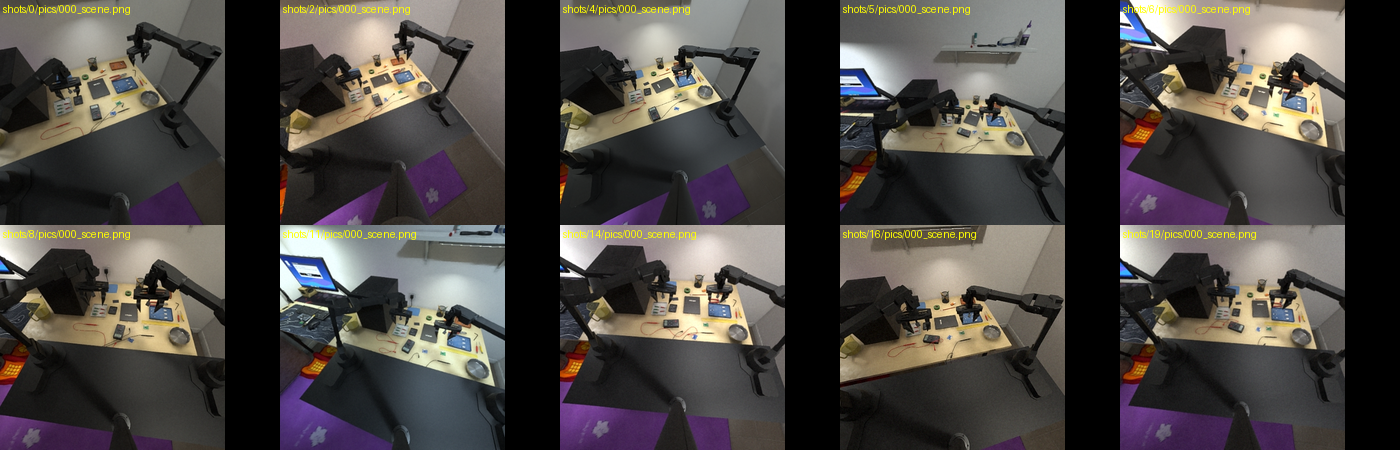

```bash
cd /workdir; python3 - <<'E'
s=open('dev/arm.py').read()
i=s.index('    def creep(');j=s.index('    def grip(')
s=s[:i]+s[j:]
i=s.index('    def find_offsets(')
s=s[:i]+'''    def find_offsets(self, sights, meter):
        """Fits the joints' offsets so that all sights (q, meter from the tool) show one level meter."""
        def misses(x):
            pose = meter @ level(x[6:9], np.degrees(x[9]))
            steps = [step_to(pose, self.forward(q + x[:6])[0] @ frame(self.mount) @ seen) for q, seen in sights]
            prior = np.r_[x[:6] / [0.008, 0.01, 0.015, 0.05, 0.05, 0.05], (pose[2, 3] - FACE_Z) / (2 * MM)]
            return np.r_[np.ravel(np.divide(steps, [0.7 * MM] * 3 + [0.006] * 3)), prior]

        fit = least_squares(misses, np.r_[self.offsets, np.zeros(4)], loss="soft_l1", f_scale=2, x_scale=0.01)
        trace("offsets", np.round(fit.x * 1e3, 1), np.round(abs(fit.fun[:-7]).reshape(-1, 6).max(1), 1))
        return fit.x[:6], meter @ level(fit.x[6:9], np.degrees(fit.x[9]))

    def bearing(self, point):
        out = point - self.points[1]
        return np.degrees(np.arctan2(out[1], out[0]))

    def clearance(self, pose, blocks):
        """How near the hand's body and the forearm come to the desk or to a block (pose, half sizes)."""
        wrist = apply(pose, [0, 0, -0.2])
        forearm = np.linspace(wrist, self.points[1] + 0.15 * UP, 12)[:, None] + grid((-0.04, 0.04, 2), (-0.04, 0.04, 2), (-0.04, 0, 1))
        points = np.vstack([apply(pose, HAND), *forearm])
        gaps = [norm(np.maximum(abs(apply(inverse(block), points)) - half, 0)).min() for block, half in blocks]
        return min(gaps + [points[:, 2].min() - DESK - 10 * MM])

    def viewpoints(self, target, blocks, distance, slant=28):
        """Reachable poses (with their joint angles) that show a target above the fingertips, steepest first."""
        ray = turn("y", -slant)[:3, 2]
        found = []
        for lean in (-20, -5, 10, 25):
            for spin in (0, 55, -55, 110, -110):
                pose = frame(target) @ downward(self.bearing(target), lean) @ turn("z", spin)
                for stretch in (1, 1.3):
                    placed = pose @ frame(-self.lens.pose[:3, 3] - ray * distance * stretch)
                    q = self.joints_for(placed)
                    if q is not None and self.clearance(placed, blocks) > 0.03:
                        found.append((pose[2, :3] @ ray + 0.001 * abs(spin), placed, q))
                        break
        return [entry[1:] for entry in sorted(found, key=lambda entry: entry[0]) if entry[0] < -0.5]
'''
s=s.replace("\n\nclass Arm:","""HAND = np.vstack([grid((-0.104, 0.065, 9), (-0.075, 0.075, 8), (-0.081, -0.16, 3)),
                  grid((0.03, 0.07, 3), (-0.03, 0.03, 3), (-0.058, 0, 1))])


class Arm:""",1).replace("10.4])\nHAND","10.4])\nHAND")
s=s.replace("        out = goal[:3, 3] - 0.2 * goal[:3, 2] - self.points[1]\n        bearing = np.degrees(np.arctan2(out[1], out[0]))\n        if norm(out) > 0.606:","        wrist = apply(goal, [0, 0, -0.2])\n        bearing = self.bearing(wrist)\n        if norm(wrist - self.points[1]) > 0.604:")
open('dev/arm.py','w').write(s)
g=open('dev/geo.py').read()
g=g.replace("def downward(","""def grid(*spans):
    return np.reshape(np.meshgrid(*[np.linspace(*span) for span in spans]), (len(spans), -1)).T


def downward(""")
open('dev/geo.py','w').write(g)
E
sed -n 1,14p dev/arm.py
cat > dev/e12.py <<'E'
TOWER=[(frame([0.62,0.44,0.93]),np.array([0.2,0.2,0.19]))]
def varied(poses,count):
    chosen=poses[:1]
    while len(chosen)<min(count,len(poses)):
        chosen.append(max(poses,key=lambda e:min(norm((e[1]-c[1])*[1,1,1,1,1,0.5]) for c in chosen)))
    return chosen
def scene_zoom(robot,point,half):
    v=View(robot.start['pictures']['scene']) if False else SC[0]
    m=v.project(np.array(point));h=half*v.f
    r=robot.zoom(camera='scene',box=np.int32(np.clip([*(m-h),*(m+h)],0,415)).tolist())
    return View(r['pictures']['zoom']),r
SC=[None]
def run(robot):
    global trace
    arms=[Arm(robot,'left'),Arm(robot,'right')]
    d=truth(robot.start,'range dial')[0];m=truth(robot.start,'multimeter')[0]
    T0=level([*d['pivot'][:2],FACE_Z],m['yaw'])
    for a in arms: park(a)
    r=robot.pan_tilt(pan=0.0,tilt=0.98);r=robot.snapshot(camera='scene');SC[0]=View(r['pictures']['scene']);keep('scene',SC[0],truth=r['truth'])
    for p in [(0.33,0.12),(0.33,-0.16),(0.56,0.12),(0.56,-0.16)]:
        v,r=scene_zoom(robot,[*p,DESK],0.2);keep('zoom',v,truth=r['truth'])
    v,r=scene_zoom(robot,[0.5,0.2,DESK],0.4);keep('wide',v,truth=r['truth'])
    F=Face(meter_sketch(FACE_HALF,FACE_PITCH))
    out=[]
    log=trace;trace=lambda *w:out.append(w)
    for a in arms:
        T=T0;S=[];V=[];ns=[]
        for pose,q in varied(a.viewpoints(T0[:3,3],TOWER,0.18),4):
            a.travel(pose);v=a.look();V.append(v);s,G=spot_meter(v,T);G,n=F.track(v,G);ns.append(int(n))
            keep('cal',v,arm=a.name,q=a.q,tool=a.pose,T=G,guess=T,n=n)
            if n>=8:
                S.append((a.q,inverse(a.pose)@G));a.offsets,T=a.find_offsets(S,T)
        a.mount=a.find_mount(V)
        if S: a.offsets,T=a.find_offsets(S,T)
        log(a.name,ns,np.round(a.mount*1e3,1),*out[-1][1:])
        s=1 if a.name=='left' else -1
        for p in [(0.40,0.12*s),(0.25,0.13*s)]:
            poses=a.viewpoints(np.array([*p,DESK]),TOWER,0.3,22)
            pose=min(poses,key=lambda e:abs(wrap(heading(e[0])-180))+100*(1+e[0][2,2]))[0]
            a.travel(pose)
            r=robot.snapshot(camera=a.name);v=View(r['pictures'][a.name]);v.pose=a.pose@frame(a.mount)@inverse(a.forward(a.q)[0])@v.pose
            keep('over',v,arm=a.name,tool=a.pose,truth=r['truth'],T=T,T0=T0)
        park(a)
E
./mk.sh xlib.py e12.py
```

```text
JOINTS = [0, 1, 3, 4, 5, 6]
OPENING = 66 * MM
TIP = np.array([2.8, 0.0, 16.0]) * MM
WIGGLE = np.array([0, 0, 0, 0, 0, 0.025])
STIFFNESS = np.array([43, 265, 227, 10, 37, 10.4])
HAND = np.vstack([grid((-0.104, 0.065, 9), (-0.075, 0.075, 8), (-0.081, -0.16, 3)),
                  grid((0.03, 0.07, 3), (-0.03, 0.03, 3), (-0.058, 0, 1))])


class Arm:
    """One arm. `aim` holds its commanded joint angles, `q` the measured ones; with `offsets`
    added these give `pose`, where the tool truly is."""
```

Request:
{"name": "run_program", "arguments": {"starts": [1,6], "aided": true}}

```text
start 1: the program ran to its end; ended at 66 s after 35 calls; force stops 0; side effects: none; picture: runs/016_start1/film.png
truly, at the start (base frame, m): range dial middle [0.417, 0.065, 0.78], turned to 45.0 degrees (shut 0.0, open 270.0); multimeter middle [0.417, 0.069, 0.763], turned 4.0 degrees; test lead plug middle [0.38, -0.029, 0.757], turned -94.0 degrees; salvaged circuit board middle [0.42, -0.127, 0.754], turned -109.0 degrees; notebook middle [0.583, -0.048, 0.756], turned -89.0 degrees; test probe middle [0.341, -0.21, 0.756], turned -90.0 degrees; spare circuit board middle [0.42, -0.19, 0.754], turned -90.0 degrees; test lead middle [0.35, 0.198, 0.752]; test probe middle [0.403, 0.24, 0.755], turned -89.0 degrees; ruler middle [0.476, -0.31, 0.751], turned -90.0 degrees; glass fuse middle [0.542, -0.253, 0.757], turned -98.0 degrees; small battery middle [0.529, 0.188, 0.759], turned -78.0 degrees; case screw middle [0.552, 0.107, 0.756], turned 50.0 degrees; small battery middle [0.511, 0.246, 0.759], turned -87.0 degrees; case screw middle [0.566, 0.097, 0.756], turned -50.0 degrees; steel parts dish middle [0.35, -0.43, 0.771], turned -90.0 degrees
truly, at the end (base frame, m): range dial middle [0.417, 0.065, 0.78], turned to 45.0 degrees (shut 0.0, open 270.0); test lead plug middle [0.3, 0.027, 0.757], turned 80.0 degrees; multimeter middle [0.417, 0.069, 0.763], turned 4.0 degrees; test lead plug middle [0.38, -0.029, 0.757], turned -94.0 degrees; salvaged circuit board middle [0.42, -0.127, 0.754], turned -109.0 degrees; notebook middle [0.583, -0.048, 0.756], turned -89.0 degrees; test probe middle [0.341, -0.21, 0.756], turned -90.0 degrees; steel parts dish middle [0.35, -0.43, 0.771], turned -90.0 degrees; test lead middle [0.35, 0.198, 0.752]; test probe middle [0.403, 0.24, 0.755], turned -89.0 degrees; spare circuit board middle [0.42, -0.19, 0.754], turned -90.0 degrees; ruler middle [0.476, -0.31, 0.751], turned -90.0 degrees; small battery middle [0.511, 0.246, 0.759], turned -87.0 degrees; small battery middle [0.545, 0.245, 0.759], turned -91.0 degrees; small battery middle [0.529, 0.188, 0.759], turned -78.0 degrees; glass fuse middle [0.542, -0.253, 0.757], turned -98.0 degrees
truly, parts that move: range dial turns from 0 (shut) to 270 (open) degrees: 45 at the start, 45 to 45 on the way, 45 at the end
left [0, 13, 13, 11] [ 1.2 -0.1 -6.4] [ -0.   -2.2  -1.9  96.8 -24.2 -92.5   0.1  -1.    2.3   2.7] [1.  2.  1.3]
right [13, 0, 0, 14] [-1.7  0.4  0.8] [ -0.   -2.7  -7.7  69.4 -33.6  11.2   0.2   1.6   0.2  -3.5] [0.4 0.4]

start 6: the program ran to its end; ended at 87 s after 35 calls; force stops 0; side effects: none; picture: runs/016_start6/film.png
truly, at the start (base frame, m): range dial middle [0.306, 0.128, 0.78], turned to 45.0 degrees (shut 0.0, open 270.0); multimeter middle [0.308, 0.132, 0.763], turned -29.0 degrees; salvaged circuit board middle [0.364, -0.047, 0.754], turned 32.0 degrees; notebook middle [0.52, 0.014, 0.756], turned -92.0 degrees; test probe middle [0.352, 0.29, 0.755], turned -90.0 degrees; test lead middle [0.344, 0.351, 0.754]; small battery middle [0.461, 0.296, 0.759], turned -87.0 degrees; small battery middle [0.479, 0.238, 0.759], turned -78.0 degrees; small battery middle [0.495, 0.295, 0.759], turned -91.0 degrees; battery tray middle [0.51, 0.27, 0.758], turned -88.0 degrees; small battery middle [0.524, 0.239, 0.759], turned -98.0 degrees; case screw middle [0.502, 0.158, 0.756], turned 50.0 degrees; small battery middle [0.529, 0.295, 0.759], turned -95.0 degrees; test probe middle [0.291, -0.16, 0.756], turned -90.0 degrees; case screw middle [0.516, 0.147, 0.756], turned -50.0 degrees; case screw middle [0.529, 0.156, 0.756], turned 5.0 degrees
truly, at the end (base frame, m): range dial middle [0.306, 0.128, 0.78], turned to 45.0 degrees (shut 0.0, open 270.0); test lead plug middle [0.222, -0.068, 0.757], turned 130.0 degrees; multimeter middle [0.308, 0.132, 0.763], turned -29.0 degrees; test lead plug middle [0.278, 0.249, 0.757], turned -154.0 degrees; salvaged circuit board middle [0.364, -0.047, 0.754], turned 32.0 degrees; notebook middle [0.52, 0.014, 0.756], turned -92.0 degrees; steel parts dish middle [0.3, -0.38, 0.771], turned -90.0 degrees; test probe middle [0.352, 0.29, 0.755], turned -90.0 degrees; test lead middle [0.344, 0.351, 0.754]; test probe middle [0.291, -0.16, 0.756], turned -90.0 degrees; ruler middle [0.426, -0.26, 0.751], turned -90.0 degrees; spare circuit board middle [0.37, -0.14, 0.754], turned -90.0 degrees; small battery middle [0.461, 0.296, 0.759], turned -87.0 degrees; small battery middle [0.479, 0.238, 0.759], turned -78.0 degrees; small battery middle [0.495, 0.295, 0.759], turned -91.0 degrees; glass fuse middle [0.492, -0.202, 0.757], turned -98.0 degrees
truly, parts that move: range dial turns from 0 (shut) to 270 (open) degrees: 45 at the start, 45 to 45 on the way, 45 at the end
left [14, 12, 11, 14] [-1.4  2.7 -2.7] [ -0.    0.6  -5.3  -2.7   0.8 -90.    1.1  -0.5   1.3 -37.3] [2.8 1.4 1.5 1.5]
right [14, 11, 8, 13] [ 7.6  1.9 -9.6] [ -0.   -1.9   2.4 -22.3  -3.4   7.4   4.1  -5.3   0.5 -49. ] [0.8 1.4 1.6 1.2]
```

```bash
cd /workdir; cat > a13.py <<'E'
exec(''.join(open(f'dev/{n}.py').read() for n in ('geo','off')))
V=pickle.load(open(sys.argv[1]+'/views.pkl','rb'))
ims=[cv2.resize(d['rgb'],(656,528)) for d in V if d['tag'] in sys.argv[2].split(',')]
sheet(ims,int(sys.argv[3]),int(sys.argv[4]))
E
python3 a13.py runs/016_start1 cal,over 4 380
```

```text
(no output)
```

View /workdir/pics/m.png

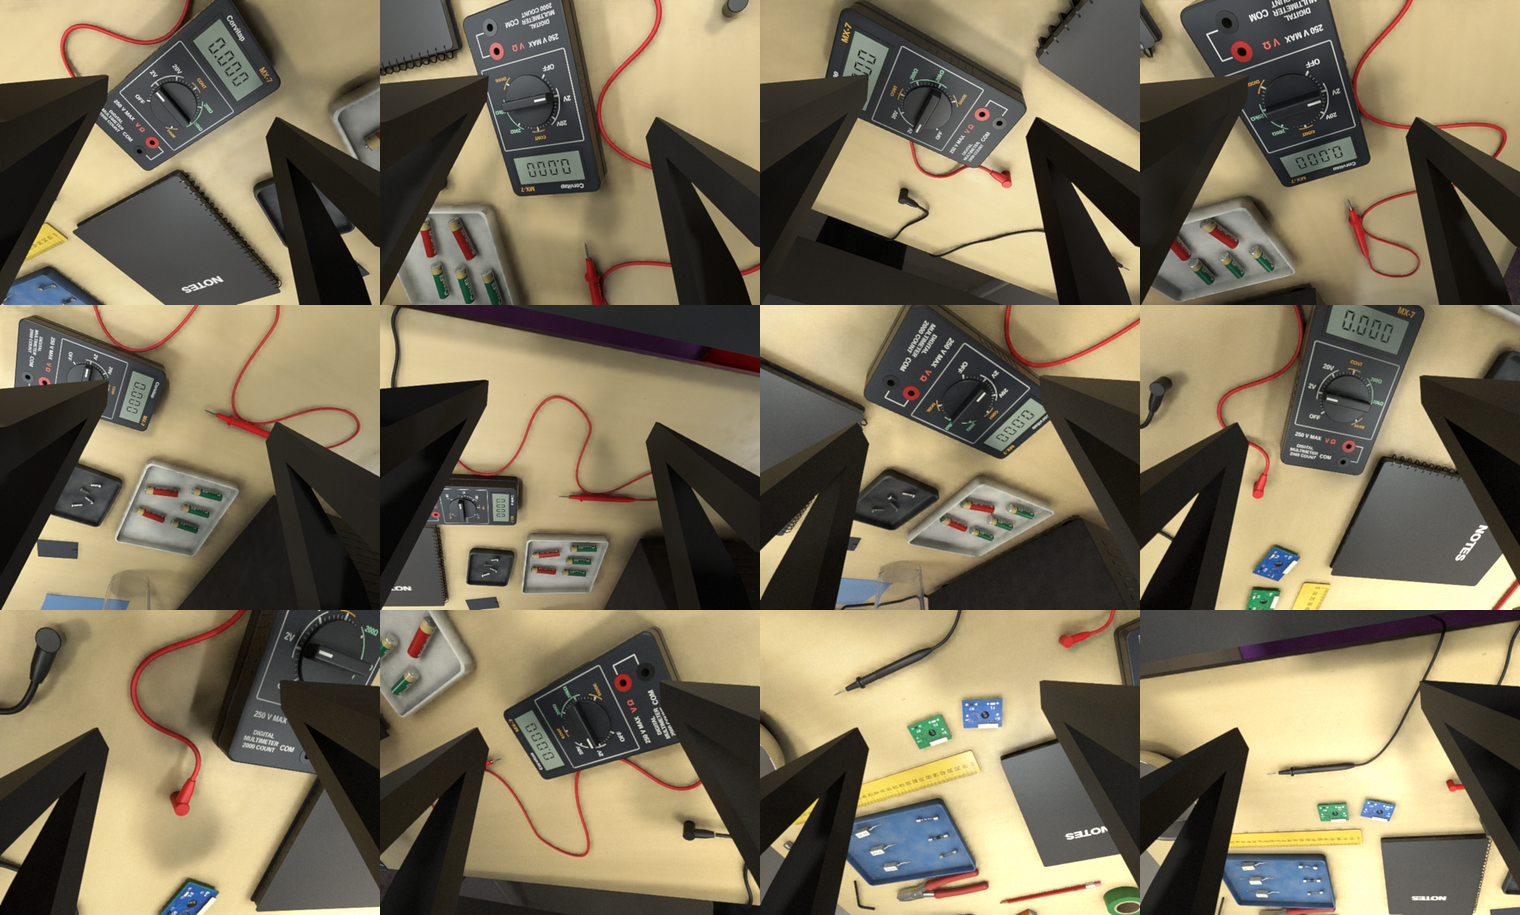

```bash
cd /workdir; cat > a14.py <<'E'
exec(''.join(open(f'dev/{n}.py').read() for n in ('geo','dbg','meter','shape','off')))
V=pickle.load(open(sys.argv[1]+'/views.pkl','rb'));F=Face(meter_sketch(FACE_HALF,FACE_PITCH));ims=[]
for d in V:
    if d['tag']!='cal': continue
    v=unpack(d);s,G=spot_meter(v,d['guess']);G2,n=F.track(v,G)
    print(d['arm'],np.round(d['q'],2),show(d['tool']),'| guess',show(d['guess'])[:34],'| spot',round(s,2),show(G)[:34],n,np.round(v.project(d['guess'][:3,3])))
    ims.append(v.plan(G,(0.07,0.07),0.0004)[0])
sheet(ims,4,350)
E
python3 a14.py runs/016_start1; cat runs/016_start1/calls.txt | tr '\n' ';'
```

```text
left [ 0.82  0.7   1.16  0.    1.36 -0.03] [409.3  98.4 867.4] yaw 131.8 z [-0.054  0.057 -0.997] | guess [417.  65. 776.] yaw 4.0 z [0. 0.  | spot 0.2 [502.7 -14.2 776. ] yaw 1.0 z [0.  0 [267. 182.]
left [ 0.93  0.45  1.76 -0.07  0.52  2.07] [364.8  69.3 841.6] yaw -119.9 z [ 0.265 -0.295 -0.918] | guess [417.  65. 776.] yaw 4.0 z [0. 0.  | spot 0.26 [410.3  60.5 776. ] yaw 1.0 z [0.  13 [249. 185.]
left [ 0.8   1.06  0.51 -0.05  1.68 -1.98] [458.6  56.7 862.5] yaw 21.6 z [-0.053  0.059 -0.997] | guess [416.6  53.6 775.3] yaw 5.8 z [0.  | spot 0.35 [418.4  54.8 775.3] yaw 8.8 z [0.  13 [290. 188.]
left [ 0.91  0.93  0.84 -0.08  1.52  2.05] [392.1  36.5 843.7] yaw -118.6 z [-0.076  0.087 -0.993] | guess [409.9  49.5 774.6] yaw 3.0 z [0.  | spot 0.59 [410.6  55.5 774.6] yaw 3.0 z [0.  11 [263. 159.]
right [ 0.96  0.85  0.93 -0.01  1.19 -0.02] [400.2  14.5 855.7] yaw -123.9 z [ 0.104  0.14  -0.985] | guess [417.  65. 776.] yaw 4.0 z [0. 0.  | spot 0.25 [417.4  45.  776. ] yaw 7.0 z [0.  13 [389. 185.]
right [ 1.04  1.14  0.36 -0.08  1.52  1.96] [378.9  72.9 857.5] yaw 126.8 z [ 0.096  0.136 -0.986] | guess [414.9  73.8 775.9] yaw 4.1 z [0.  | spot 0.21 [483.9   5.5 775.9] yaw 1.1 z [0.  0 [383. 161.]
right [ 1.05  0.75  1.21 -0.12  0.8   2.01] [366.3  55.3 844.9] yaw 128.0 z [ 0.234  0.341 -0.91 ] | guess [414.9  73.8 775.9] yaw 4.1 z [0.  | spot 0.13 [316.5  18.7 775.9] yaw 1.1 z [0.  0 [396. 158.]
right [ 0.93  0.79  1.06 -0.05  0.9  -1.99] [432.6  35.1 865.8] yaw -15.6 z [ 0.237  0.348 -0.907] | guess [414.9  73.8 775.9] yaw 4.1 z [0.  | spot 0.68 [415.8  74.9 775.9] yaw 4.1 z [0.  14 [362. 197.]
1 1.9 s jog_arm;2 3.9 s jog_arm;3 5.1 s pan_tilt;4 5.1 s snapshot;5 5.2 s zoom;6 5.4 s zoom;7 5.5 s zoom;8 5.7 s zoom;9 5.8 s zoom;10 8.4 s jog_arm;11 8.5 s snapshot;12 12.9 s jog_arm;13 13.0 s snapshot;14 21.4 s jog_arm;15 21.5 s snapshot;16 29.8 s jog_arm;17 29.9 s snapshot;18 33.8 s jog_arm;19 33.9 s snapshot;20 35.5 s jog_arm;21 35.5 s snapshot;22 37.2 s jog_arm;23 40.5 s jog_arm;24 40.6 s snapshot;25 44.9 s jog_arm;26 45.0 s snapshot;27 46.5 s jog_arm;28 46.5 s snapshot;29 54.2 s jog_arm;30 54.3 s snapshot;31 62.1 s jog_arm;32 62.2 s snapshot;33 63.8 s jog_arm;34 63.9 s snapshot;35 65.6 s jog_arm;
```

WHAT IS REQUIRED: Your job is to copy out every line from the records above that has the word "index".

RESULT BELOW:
i=s.index('    def creep(');j=s.index('    def grip(')
i=s.index('    def find_offsets(')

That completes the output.